Interpretive Summary: The prevalence of obesity and overweight continues to increase; currently, an estimated 66% of adult Americans fit within these categories. This trend is unprecedented in U.S. history and are an important underlying cause of many related disorders, including cardiovascular disease, Type 2 diabetes and several cancers, as well as escalating health care costs. Reduction of excess weight is difficult to achieve and even harder to sustain, and there is critical need for effective, proven methods for the primary prevention of weight gain. Therefore, there is need to explore genetic, dietary, biological, behavioral, and environmental factors influencing the development and consequences of obesity and related disorders across the lifespan. We studied the association between a functional apolipoprotein (APOA2) promoter polymorphism (-265T>C) and plasma lipids (fasting and postprandial), anthropometric variables, and food intake in 514 men and 564 women who participated in the Genetics of Lipid Lowering Drugs and Diet Network (GOLDN) study. We observed that individuals homozygous for the -265C allele had statistically higher body mass index (BMI) than did carriers of the T allele. Consistently, the risk for obesity in CC individuals compared with T allele carriers almost doubled. Interestingly, total energy intake in CC individuals was statistically higher than in T allele carriers. Likewise, total fat and protein intakes were statistically higher in CC individuals, whereas the intake of carbohydrates was lower. Therefore, we found a polymorphism that was consistently associated with food consumption and obesity, suggesting a new role for APOA2 in regulating dietary intake.
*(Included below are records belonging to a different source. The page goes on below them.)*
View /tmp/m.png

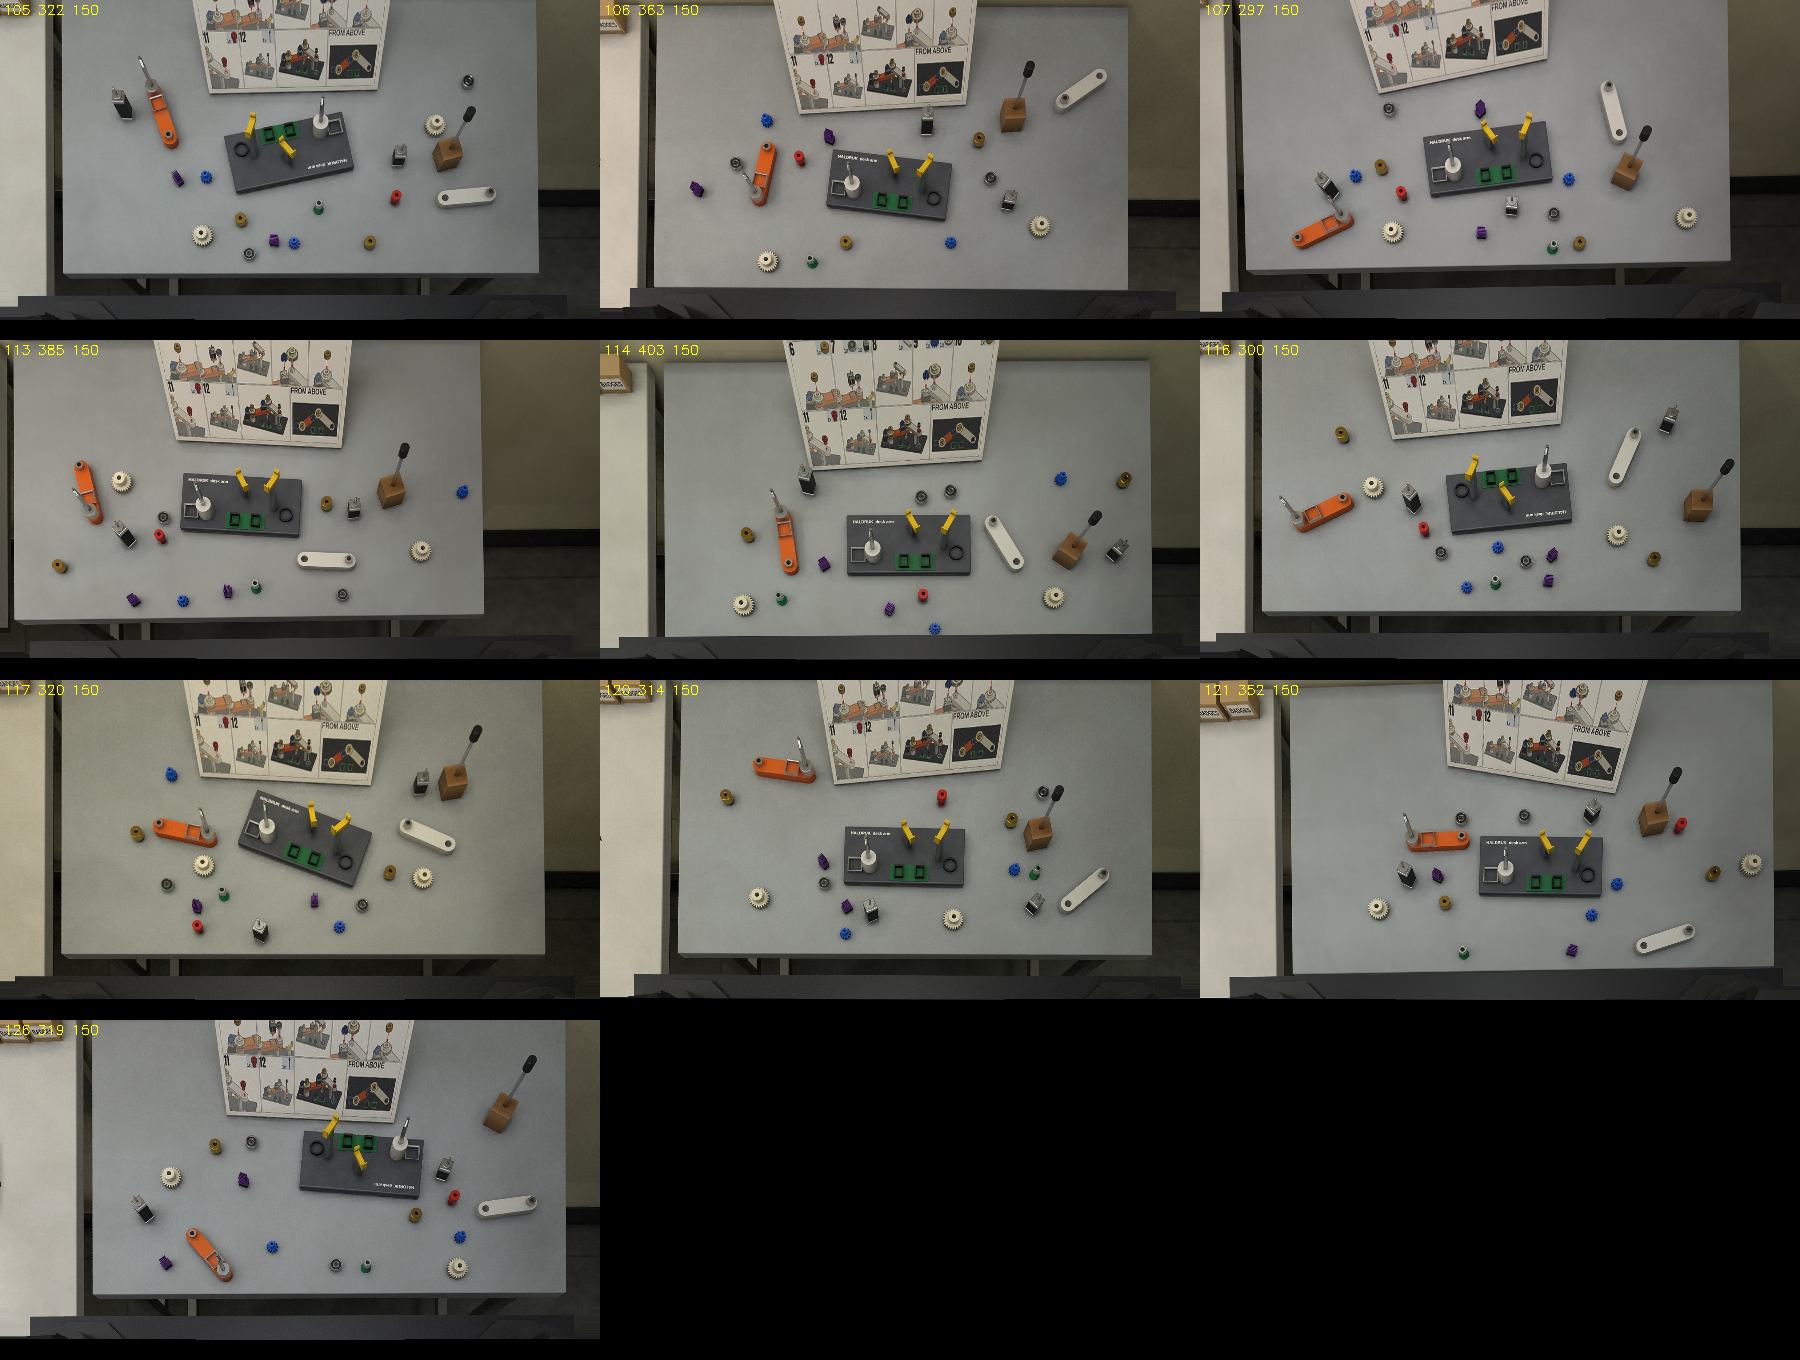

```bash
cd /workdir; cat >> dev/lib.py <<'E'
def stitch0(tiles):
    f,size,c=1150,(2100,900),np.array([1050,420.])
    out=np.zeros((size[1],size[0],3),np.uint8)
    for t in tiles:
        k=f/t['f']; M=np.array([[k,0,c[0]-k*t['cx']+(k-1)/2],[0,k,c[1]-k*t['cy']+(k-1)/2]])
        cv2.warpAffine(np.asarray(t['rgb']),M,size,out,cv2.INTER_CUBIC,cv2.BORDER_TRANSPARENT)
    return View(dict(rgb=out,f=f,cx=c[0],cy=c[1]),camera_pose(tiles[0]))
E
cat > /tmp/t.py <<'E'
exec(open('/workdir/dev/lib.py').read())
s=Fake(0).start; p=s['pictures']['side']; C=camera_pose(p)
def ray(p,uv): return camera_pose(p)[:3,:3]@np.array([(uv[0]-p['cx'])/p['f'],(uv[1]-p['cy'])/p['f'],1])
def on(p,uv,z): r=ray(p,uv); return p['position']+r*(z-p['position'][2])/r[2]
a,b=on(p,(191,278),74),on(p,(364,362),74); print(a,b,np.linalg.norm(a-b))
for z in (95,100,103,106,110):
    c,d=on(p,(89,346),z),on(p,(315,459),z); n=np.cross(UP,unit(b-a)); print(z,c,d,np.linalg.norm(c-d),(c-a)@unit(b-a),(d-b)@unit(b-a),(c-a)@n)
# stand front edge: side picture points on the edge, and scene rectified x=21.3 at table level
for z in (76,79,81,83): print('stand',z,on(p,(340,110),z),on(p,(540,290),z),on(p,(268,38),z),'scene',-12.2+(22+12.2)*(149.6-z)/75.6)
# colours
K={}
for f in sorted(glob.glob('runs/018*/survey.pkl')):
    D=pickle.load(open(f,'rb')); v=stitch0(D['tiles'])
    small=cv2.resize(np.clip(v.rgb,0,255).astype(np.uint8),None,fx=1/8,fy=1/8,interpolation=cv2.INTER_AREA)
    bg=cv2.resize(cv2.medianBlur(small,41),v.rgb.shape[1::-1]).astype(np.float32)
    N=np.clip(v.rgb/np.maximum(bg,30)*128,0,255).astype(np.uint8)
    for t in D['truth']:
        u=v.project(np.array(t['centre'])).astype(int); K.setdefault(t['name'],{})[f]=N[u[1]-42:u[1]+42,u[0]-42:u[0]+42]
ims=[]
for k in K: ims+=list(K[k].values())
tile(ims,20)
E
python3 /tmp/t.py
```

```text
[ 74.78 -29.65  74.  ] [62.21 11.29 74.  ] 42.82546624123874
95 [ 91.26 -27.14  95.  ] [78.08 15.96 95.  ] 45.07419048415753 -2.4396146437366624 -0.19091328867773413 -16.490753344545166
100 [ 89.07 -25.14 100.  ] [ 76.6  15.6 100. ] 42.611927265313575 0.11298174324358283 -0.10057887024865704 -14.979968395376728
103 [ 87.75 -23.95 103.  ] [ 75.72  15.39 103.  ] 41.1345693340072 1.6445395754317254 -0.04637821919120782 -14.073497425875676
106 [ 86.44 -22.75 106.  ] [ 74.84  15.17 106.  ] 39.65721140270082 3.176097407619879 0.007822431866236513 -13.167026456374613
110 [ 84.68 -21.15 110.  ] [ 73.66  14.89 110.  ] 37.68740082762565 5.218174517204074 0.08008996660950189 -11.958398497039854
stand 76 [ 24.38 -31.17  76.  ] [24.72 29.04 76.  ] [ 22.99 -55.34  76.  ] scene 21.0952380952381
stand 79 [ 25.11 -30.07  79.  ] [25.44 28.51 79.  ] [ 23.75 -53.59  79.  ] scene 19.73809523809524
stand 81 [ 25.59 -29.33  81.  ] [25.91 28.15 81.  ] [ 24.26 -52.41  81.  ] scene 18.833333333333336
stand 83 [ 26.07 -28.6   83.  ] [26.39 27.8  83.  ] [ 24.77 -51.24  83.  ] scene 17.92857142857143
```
Technical Abstract: BACKGROUND: Apolipoprotein A-II (APOA2) plays an ambiguous role in lipid metabolism, obesity, and atherosclerosis. METHODS: We studied the association between a functional APOA2 promoter polymorphism (-265T>C) and plasma lipids (fasting and postprandial), anthropometric variables, and food intake in 514 men and 564 women who participated in the Genetics of Lipid Lowering Drugs and Diet Network (GOLDN) study. We obtained fasting and postprandial (after consuming a high-fat meal) measures. We measured lipoprotein particle concentrations by proton nuclear magnetic resonance spectroscopy and estimated dietary intake by use of a validated questionnaire. RESULTS: We observed recessive effects for this polymorphism that were homogeneous by sex. Individuals homozygous for the -265C allele had statistically higher body mass index (BMI) than did carriers of the T allele. Consistently, after multivariate adjustment, the odds ratio for obesity in CC individuals compared with T allele carriers was 1.70 (95% CI 1.02-2.80, P = 0.039). Interestingly, total energy intake in CC individuals was statistically higher [mean (SE) 9371 (497) vs 8456 (413) kJ/d, P = 0.005] than in T allele carriers. Likewise, total fat and protein intakes (expressed in grams per day) were statistically higher in CC individuals (P = 0.002 and P = 0.005, respectively). After adjustment for energy, percent of carbohydrate intake was statistically lower in CC individuals. These associations remained statistically significant even after adjustment for BMI. We found no associations with fasting lipids and only some associations with HDL subfraction distribution in the postprandial state. CONCLUSIONS: The -265T>C polymorphism is consistently associated with food consumption and obesity, suggesting a new role for APOA2 in regulating dietary intake.